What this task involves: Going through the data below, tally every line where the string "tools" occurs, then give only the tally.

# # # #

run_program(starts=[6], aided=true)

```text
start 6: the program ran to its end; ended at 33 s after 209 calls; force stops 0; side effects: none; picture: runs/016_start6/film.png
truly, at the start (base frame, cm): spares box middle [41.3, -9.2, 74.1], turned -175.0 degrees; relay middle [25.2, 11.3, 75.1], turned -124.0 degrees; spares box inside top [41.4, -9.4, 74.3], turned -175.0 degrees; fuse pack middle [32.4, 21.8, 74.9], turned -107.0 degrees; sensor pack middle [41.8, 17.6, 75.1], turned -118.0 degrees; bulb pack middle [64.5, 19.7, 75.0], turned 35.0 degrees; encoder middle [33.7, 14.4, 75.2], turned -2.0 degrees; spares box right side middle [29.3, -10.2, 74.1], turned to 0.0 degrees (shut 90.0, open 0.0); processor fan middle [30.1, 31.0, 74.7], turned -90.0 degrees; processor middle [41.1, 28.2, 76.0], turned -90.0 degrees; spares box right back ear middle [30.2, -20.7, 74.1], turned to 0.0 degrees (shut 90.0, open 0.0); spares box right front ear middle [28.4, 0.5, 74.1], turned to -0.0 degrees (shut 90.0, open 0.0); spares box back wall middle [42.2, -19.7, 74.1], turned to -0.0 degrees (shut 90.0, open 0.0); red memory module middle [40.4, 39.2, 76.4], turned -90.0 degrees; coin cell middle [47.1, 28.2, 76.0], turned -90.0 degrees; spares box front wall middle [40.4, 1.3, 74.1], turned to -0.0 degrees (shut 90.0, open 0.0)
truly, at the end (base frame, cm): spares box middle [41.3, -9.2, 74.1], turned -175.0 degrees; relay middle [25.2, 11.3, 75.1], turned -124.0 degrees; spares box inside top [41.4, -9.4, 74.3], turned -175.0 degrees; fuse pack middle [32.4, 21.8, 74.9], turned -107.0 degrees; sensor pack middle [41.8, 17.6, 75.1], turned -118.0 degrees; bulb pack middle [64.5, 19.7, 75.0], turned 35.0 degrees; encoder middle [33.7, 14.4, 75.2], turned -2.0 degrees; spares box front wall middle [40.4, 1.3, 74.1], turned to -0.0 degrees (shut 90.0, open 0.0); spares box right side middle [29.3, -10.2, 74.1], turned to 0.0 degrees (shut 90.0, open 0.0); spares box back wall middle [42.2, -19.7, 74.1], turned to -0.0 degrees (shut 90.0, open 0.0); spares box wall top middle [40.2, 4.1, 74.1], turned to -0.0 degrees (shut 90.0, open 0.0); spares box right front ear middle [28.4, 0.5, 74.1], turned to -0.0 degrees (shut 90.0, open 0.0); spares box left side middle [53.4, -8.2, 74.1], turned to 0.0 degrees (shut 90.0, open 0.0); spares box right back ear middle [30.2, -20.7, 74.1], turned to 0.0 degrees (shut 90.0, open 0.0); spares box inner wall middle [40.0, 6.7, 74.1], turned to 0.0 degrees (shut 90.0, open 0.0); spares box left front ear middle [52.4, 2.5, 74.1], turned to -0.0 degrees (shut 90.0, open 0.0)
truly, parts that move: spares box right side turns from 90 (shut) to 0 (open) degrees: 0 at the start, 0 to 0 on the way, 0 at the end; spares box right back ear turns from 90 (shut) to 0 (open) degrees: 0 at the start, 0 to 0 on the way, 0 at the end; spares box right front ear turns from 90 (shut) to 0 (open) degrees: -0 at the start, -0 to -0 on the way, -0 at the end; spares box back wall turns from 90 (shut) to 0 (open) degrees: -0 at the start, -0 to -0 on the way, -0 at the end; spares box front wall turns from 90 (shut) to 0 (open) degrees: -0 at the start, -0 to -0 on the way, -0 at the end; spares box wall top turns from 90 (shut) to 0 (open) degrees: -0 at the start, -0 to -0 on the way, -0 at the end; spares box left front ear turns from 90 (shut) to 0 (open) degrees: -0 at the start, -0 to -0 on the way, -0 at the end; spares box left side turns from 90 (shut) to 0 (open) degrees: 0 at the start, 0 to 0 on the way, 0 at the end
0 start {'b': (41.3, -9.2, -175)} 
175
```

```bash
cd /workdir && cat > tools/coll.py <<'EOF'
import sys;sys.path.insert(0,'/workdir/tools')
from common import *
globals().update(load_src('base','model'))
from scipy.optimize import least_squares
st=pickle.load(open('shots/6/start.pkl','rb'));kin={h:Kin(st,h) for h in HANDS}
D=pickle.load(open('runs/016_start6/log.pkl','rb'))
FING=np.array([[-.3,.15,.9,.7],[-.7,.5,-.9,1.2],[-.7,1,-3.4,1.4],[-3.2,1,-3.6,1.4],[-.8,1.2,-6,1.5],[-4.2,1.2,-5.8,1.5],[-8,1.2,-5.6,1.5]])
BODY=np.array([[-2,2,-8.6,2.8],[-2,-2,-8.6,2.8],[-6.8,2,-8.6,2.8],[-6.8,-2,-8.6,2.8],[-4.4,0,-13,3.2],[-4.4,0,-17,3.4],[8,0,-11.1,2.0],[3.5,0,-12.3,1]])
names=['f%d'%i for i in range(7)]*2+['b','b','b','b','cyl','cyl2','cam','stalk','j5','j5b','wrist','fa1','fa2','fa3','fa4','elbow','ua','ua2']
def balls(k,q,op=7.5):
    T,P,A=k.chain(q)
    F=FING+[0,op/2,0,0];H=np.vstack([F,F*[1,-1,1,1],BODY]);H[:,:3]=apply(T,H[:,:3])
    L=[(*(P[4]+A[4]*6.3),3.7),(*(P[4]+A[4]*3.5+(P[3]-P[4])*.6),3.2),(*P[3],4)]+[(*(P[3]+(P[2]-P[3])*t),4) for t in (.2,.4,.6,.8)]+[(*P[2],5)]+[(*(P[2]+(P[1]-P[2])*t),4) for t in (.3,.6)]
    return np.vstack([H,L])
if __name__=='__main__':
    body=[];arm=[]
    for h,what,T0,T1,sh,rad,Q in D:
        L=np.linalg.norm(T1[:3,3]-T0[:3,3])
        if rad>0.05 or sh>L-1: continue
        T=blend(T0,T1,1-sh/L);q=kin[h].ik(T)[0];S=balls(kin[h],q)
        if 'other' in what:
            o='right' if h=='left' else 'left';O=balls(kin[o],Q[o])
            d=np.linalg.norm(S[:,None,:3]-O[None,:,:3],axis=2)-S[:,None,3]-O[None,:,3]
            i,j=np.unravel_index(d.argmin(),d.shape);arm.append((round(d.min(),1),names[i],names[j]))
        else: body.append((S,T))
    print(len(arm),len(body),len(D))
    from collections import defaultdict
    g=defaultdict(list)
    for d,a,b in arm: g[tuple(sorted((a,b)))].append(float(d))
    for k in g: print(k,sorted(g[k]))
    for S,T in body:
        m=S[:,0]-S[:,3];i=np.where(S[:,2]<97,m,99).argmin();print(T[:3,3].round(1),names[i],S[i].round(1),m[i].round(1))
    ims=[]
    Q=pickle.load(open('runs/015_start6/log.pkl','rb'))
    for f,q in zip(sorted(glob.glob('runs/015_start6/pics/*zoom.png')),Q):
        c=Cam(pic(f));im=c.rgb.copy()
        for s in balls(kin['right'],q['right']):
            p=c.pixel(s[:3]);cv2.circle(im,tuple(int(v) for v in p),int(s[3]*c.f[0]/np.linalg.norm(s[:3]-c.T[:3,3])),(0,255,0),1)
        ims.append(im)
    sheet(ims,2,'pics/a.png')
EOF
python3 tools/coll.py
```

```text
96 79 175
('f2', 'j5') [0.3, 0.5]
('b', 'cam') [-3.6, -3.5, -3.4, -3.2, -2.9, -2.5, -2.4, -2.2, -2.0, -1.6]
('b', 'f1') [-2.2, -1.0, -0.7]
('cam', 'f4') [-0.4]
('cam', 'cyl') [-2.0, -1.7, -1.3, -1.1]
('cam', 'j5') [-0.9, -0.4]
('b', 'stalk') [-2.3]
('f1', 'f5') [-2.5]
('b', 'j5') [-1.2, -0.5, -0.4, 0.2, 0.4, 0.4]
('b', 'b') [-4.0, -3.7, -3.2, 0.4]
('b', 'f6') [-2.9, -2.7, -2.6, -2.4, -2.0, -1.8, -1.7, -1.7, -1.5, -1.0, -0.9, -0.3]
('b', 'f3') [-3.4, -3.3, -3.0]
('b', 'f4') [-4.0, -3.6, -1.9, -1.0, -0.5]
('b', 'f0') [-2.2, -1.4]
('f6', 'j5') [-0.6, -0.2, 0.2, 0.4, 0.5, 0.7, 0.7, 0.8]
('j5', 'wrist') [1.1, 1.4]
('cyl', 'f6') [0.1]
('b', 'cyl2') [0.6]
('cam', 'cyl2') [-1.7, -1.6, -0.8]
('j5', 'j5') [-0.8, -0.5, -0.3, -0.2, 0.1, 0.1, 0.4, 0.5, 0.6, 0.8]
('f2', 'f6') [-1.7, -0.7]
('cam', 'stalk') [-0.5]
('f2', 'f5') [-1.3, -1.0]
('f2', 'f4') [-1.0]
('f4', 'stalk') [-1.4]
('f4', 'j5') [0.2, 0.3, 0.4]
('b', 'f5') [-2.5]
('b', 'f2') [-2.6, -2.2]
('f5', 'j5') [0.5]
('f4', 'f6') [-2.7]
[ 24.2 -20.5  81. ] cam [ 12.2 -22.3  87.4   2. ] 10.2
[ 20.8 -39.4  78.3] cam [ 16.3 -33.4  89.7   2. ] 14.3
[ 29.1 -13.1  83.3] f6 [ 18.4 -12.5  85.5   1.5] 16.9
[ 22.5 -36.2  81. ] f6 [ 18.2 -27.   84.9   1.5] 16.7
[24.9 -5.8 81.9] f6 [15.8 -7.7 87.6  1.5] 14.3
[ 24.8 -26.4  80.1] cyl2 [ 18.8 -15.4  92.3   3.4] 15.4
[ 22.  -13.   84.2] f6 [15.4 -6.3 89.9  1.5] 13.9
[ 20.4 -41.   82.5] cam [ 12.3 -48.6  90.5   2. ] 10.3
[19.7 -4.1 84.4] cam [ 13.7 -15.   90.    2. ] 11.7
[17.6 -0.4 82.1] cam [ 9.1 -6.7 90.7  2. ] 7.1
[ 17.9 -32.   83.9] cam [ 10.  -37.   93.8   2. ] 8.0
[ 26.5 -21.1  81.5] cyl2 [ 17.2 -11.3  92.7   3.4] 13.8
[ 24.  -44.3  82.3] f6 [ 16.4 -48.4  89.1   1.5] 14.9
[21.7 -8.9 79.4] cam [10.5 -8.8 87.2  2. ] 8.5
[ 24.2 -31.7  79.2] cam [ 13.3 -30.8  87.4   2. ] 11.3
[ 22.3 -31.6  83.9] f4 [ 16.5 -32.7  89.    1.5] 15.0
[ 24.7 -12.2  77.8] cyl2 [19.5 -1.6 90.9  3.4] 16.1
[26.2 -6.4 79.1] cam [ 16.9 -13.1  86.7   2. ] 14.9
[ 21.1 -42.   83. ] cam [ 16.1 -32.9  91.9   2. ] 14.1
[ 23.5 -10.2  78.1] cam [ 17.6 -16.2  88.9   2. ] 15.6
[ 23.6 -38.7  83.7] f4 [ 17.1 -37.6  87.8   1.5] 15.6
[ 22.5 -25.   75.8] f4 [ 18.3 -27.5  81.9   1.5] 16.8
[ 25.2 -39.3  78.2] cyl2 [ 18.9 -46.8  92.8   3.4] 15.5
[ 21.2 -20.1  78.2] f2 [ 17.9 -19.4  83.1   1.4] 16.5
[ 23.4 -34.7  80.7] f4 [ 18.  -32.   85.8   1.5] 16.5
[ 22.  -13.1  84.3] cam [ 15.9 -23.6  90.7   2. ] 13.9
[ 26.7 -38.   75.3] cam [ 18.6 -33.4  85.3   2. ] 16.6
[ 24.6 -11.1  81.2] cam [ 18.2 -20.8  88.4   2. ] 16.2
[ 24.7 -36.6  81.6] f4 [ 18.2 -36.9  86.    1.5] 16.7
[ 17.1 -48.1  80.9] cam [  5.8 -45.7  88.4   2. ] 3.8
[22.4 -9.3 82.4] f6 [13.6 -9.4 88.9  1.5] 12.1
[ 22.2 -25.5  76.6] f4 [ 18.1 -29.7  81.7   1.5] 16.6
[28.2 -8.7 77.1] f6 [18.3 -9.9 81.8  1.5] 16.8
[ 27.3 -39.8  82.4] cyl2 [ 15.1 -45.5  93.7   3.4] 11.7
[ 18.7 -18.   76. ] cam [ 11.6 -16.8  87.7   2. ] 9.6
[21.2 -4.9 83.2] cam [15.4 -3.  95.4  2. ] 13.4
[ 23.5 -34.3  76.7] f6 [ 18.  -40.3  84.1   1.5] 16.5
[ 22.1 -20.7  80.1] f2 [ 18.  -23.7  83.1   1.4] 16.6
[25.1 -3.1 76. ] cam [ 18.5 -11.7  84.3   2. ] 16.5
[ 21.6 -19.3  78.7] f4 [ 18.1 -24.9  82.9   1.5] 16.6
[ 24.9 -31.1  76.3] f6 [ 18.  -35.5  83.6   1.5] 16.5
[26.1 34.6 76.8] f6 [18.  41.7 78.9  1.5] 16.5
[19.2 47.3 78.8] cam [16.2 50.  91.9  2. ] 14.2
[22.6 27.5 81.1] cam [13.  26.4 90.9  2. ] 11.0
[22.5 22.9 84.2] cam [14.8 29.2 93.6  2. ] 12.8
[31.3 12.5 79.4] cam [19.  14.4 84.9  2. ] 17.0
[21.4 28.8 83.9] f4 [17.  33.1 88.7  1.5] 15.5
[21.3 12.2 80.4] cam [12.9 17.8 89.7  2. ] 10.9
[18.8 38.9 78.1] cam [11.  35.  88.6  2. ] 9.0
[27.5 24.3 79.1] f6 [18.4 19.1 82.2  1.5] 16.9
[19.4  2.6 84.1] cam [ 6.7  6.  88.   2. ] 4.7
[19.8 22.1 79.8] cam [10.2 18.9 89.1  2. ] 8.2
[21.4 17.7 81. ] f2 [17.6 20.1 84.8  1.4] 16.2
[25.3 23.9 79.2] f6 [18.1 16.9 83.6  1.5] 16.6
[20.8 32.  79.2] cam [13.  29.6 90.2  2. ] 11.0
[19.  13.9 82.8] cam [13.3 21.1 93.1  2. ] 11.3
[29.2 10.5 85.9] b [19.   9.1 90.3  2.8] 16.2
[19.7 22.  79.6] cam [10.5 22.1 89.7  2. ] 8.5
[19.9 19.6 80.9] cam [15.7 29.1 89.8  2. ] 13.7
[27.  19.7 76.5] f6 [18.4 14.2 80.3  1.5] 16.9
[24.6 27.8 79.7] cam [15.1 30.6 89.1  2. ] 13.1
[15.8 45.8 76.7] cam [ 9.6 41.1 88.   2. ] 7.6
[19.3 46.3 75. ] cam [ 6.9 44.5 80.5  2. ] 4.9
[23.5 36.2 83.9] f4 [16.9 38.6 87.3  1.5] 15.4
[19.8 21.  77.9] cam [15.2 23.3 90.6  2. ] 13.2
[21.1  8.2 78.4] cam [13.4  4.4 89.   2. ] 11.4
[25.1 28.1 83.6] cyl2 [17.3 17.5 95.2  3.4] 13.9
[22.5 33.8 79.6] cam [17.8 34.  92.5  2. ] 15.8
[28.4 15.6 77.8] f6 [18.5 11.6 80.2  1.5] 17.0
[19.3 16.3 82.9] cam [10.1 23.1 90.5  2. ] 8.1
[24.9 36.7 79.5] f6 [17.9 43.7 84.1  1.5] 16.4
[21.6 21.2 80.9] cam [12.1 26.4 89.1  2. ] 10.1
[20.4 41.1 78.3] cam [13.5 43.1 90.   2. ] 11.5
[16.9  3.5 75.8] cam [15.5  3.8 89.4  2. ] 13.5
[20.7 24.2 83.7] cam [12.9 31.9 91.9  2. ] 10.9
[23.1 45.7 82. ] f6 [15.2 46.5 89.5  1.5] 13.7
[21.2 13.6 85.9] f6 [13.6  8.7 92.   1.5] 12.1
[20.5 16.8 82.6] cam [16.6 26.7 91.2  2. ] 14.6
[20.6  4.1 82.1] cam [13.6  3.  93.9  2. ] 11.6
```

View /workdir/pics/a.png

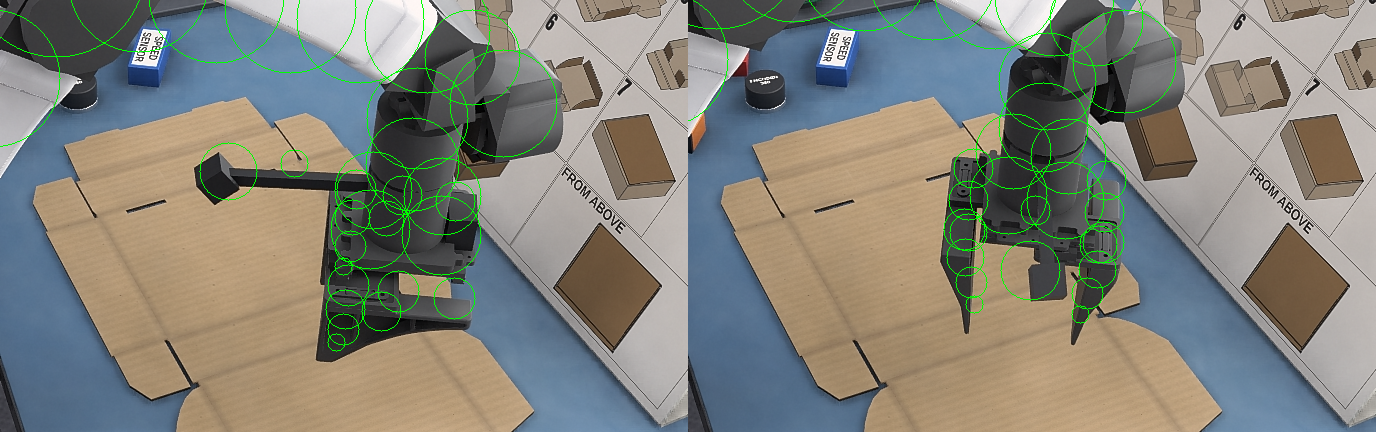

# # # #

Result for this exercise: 3